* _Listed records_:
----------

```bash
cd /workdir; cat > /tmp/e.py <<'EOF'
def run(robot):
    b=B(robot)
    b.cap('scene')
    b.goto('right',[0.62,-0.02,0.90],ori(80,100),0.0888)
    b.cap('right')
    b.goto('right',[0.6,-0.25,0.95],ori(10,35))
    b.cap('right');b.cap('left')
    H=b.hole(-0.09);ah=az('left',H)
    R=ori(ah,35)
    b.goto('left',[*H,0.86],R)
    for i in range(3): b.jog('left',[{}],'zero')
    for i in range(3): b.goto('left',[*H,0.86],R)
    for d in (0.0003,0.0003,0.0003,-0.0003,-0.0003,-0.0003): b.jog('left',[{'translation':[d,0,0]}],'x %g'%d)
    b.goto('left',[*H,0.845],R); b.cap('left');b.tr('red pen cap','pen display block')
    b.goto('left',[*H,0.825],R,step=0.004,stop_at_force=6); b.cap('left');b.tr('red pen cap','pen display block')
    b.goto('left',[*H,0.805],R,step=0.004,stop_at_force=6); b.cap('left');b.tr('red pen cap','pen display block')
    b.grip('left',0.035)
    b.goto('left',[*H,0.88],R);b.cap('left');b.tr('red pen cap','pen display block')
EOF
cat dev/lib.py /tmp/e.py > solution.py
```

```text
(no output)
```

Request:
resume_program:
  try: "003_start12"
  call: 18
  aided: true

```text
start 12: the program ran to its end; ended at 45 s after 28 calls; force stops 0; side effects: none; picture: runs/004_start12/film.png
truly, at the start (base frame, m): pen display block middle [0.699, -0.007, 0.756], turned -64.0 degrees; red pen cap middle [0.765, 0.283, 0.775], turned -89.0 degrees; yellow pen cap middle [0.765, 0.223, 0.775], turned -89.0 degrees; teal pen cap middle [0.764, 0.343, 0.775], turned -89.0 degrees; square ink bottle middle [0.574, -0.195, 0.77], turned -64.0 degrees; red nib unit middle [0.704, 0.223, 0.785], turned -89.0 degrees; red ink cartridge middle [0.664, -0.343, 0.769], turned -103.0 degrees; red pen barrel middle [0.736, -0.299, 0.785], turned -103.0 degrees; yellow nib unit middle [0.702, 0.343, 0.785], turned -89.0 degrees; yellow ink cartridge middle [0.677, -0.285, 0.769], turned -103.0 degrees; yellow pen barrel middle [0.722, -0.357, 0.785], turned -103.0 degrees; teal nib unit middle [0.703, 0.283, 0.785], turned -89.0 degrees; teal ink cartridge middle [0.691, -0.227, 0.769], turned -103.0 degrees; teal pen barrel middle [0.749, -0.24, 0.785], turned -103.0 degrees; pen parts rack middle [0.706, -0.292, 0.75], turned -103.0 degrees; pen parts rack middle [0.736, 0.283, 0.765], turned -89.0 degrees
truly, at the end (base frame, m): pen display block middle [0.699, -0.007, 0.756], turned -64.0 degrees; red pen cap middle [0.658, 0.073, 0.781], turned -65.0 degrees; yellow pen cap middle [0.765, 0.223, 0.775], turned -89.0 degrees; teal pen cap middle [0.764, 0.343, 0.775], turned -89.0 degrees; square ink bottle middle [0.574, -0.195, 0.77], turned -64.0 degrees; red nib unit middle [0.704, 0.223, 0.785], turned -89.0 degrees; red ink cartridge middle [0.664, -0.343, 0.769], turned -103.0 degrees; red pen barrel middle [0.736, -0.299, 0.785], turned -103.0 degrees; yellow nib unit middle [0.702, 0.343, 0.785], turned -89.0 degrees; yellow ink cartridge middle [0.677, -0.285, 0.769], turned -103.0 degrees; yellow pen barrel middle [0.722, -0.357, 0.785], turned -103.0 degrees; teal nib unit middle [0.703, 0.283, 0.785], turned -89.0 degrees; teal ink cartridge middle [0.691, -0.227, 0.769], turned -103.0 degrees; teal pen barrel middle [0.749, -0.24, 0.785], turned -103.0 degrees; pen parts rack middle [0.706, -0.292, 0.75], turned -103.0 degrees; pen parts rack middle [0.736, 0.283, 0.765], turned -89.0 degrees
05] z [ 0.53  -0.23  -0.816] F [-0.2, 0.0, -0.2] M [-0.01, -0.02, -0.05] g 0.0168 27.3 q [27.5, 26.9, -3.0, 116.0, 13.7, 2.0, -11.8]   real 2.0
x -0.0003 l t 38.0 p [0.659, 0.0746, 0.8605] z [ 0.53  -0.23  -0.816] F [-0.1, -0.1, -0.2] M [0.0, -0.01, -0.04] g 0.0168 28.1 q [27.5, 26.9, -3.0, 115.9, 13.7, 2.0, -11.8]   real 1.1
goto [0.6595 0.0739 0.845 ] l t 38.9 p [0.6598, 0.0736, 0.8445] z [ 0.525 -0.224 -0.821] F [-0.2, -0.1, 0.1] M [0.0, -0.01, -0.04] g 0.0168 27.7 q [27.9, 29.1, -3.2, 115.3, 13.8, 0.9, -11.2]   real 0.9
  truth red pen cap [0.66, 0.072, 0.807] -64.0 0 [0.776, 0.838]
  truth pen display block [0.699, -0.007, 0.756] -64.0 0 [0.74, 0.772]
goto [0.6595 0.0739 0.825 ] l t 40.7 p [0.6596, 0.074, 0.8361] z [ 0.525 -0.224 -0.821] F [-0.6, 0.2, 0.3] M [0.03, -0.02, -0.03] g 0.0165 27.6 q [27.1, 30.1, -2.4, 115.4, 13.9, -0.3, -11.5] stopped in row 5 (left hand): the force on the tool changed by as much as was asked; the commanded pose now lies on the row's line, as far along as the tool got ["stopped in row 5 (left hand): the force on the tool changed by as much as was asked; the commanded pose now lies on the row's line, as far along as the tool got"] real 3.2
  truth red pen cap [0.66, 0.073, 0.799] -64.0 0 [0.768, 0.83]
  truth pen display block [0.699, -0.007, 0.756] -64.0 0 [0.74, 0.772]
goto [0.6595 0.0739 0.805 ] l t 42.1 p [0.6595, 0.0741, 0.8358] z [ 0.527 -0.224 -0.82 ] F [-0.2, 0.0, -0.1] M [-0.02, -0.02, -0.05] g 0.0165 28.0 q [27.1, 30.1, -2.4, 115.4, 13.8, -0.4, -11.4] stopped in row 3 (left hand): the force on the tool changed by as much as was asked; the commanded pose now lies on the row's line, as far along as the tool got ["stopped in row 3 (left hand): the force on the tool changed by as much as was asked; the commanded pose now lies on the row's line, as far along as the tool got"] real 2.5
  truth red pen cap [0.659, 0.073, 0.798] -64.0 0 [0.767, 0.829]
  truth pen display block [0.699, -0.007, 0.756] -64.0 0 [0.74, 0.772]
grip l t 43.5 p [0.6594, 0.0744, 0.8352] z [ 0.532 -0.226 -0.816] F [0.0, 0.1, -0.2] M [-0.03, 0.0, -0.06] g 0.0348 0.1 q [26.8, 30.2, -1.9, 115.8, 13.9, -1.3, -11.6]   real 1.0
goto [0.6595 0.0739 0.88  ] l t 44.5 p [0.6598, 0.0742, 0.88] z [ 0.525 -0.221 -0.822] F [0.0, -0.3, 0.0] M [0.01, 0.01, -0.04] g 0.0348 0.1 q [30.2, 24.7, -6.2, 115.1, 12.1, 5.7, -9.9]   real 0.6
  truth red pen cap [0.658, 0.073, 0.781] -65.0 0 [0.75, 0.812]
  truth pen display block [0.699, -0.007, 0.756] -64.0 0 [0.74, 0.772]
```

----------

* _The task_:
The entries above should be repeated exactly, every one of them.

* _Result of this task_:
```bash
cd /workdir; cat > /tmp/e.py <<'EOF'
def run(robot):
    b=B(robot)
    b.cap('scene')
    b.goto('right',[0.62,-0.02,0.90],ori(80,100),0.0888)
    b.cap('right')
    b.goto('right',[0.6,-0.25,0.95],ori(10,35))
    b.cap('right');b.cap('left')
    H=b.hole(-0.09);ah=az('left',H)
    R=ori(ah,35)
    b.goto('left',[*H,0.86],R)
    for i in range(3): b.jog('left',[{}],'zero')
    for i in range(3): b.goto('left',[*H,0.86],R)
    for d in (0.0003,0.0003,0.0003,-0.0003,-0.0003,-0.0003): b.jog('left',[{'translation':[d,0,0]}],'x %g'%d)
    b.goto('left',[*H,0.845],R); b.cap('left');b.tr('red pen cap','pen display block')
    b.goto('left',[*H,0.825],R,step=0.004,stop_at_force=6); b.cap('left');b.tr('red pen cap','pen display block')
    b.goto('left',[*H,0.805],R,step=0.004,stop_at_force=6); b.cap('left');b.tr('red pen cap','pen display block')
    b.grip('left',0.035)
    b.goto('left',[*H,0.88],R);b.cap('left');b.tr('red pen cap','pen display block')
EOF
cat dev/lib.py /tmp/e.py > solution.py
```

```text
(no output)
```

Request:
resume_program:
  try: "003_start12"
  call: 18
  aided: true

```text
start 12: the program ran to its end; ended at 45 s after 28 calls; force stops 0; side effects: none; picture: runs/004_start12/film.png
truly, at the start (base frame, m): pen display block middle [0.699, -0.007, 0.756], turned -64.0 degrees; red pen cap middle [0.765, 0.283, 0.775], turned -89.0 degrees; yellow pen cap middle [0.765, 0.223, 0.775], turned -89.0 degrees; teal pen cap middle [0.764, 0.343, 0.775], turned -89.0 degrees; square ink bottle middle [0.574, -0.195, 0.77], turned -64.0 degrees; red nib unit middle [0.704, 0.223, 0.785], turned -89.0 degrees; red ink cartridge middle [0.664, -0.343, 0.769], turned -103.0 degrees; red pen barrel middle [0.736, -0.299, 0.785], turned -103.0 degrees; yellow nib unit middle [0.702, 0.343, 0.785], turned -89.0 degrees; yellow ink cartridge middle [0.677, -0.285, 0.769], turned -103.0 degrees; yellow pen barrel middle [0.722, -0.357, 0.785], turned -103.0 degrees; teal nib unit middle [0.703, 0.283, 0.785], turned -89.0 degrees; teal ink cartridge middle [0.691, -0.227, 0.769], turned -103.0 degrees; teal pen barrel middle [0.749, -0.24, 0.785], turned -103.0 degrees; pen parts rack middle [0.706, -0.292, 0.75], turned -103.0 degrees; pen parts rack middle [0.736, 0.283, 0.765], turned -89.0 degrees
truly, at the end (base frame, m): pen display block middle [0.699, -0.007, 0.756], turned -64.0 degrees; red pen cap middle [0.658, 0.073, 0.781], turned -65.0 degrees; yellow pen cap middle [0.765, 0.223, 0.775], turned -89.0 degrees; teal pen cap middle [0.764, 0.343, 0.775], turned -89.0 degrees; square ink bottle middle [0.574, -0.195, 0.77], turned -64.0 degrees; red nib unit middle [0.704, 0.223, 0.785], turned -89.0 degrees; red ink cartridge middle [0.664, -0.343, 0.769], turned -103.0 degrees; red pen barrel middle [0.736, -0.299, 0.785], turned -103.0 degrees; yellow nib unit middle [0.702, 0.343, 0.785], turned -89.0 degrees; yellow ink cartridge middle [0.677, -0.285, 0.769], turned -103.0 degrees; yellow pen barrel middle [0.722, -0.357, 0.785], turned -103.0 degrees; teal nib unit middle [0.703, 0.283, 0.785], turned -89.0 degrees; teal ink cartridge middle [0.691, -0.227, 0.769], turned -103.0 degrees; teal pen barrel middle [0.749, -0.24, 0.785], turned -103.0 degrees; pen parts rack middle [0.706, -0.292, 0.75], turned -103.0 degrees; pen parts rack middle [0.736, 0.283, 0.765], turned -89.0 degrees
05] z [ 0.53  -0.23  -0.816] F [-0.2, 0.0, -0.2] M [-0.01, -0.02, -0.05] g 0.0168 27.3 q [27.5, 26.9, -3.0, 116.0, 13.7, 2.0, -11.8]   real 2.0
x -0.0003 l t 38.0 p [0.659, 0.0746, 0.8605] z [ 0.53  -0.23  -0.816] F [-0.1, -0.1, -0.2] M [0.0, -0.01, -0.04] g 0.0168 28.1 q [27.5, 26.9, -3.0, 115.9, 13.7, 2.0, -11.8]   real 1.1
goto [0.6595 0.0739 0.845 ] l t 38.9 p [0.6598, 0.0736, 0.8445] z [ 0.525 -0.224 -0.821] F [-0.2, -0.1, 0.1] M [0.0, -0.01, -0.04] g 0.0168 27.7 q [27.9, 29.1, -3.2, 115.3, 13.8, 0.9, -11.2]   real 0.9
  truth red pen cap [0.66, 0.072, 0.807] -64.0 0 [0.776, 0.838]
  truth pen display block [0.699, -0.007, 0.756] -64.0 0 [0.74, 0.772]
goto [0.6595 0.0739 0.825 ] l t 40.7 p [0.6596, 0.074, 0.8361] z [ 0.525 -0.224 -0.821] F [-0.6, 0.2, 0.3] M [0.03, -0.02, -0.03] g 0.0165 27.6 q [27.1, 30.1, -2.4, 115.4, 13.9, -0.3, -11.5] stopped in row 5 (left hand): the force on the tool changed by as much as was asked; the commanded pose now lies on the row's line, as far along as the tool got ["stopped in row 5 (left hand): the force on the tool changed by as much as was asked; the commanded pose now lies on the row's line, as far along as the tool got"] real 3.2
  truth red pen cap [0.66, 0.073, 0.799] -64.0 0 [0.768, 0.83]
  truth pen display block [0.699, -0.007, 0.756] -64.0 0 [0.74, 0.772]
goto [0.6595 0.0739 0.805 ] l t 42.1 p [0.6595, 0.0741, 0.8358] z [ 0.527 -0.224 -0.82 ] F [-0.2, 0.0, -0.1] M [-0.02, -0.02, -0.05] g 0.0165 28.0 q [27.1, 30.1, -2.4, 115.4, 13.8, -0.4, -11.4] stopped in row 3 (left hand): the force on the tool changed by as much as was asked; the commanded pose now lies on the row's line, as far along as the tool got ["stopped in row 3 (left hand): the force on the tool changed by as much as was asked; the commanded pose now lies on the row's line, as far along as the tool got"] real 2.5
  truth red pen cap [0.659, 0.073, 0.798] -64.0 0 [0.767, 0.829]
  truth pen display block [0.699, -0.007, 0.756] -64.0 0 [0.74, 0.772]
grip l t 43.5 p [0.6594, 0.0744, 0.8352] z [ 0.532 -0.226 -0.816] F [0.0, 0.1, -0.2] M [-0.03, 0.0, -0.06] g 0.0348 0.1 q [26.8, 30.2, -1.9, 115.8, 13.9, -1.3, -11.6]   real 1.0
goto [0.6595 0.0739 0.88  ] l t 44.5 p [0.6598, 0.0742, 0.88] z [ 0.525 -0.221 -0.822] F [0.0, -0.3, 0.0] M [0.01, 0.01, -0.04] g 0.0348 0.1 q [30.2, 24.7, -6.2, 115.1, 12.1, 5.7, -9.9]   real 0.6
  truth red pen cap [0.658, 0.073, 0.781] -65.0 0 [0.75, 0.812]
  truth pen display block [0.699, -0.007, 0.756] -64.0 0 [0.74, 0.772]
```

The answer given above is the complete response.